I started packing at 5:30 and hiked out before 7. It wasn’t a particularly windy morning, but my good choice of campsite also protected my stuff from a frosting that everything else in the valley received. Nothing in my campsite had the slightest frost.
After descending to the trail beside the creek, I followed it down into the ever thickening forest at the lower elevations. At some point, there was no space for the trail to run beside the creek anymore, and it turned up the hill and into the middle of the forest. Soon the struggle began.
What I mean is that the next 3 or 4 miles had so many blowdowns, it took me five hours before I was reasonably out of the thick of it.
When the blowdowns first got so thick as to hide the trail, I just kept climbing higher, keeping close to a rock face far up the hill where fewer trees grew and therefore fewer trees fell. Eventually, I had to descend straight down a ravine back to where the trail was. There were a couple of snack breaks in here, as even when I could follow the trail again, I still had to leave it often to work my way around large piles of blowdowns. I used up all my water in the couple of hours I spent here.
When I finally rejoined the CDT, I immediately arrived at a creek where I had to take a long break to filter some water. When I left again, I made the mistake of trying to generally follow the trail. This was not even close to possible, and I ended up just climbing over the rocky tops of every minor hill that stood adjacent to the trail until forced to descend into the narrow, muddy, and grassy meadows between them. The descent was inevitably a slow careful picking over more piles of blowdowns. When I found an open area with some sunshine and a respite from the blowdowns, I stopped for lunch for an hour, then descended into the mess again.
Eventually, I found a clear piece of trail up the first part of the biggest mandatory climb of the day. It carried me with some speed straight up to an overlook of Little Sandy Lake, then was immediately lost in another even bigger pile of blowdowns, the most technical maze yet. There was no going around this mess. The only way out was directly over the top of it, then much zigging and zagging around what was left near the top of the hill before regaining the trail.
The descent on the other side let up somewhat on the punishment. Most of the blowdowns could be avoided by ducking under or going around. It was 3pm or so, when I met some nobos climbing the hills with their dogs, who had apparently walked all the way from New Mexico and didn’t seem much worse for the wear.

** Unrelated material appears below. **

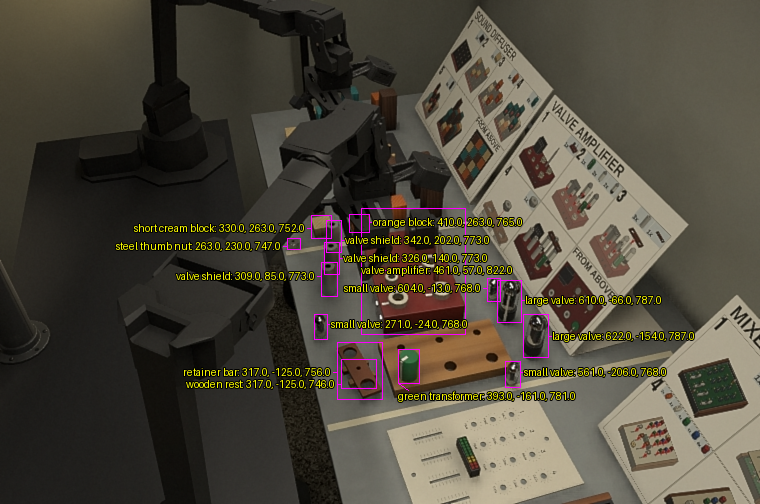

They told me the blowdowns cleared up after a mile or so. I told them to just go down to the lake and walk the shore around rather than to try to follow the official trail like I had.
Once I left the wilderness area, things got much better. Chainsaws were allowed here, which meant most of the blowdowns had been cut. There were some blocked sections I had to go around still intermittently after passing Sweetwater Trailhead, but the whole section was clearly just a pointless bit of connecting trail built to get the trail off the road it had once followed, so I just decided to take the road down to the campground.
There was a huge group of young amateur backpackers in the campground just hanging out in the green space near some SUVs. Teens or college kids, I think, and there weren’t enough vehicles there for all of them, so I guess they had been dropped off there. Anyway, they were playing Frisbee when I arrived, and when I finally identified a few campsite where I could cook dinner at a picnic table, they had gathered into a circle for some sort of briefing then hiked out to a nearby hike-in tent site.
The campground was a godsend. There was a brilliant creek right there to provide water for dinner. There was a huge trash dumpster next to the privy so I could free up space in my bear can and save some weight. And the convenience of a picnic table for cooking and eating can’t be overstated. There were also fire rings in every campsite, and the ones I passed hiking out were surrounded with immense piles of freshly cut firewood.
After working my way across the creek to the CDT on a log jam, I had nothing but easy hiking the rest of the evening. Even though it was rolling hills with some steady climbing at times, there were no more blowdowns, so I could do in two hours the kind of distance that took five hours in the middle of the day.
I could clearly watch the sun set, and once the light started fading, I started seeking a campsite. It was not an easy task, nor was it fun given the low light and my sore feet. If there was land that was level enough, it was usually covered with boulders or sagebrush or more blowdowns, or located directly under some already broken and precariously perched widowmakers. Finally, later than I wanted to stop, I found a rocky hilltop with a clear, flat, sandy spot just large enough for a tent in between the rock slabs. For various reasons, it still took another hour to get to bed and yet another to get to sleep. A long day and my latest night on the trail yet.
Trail miles: 17.1
Distance to Lander: 15.7 miles
One reply on “Day 113: Between Wildcat Butte and Clear Creek”
What a mess! Now I know why you were so worn out when you finally got to us.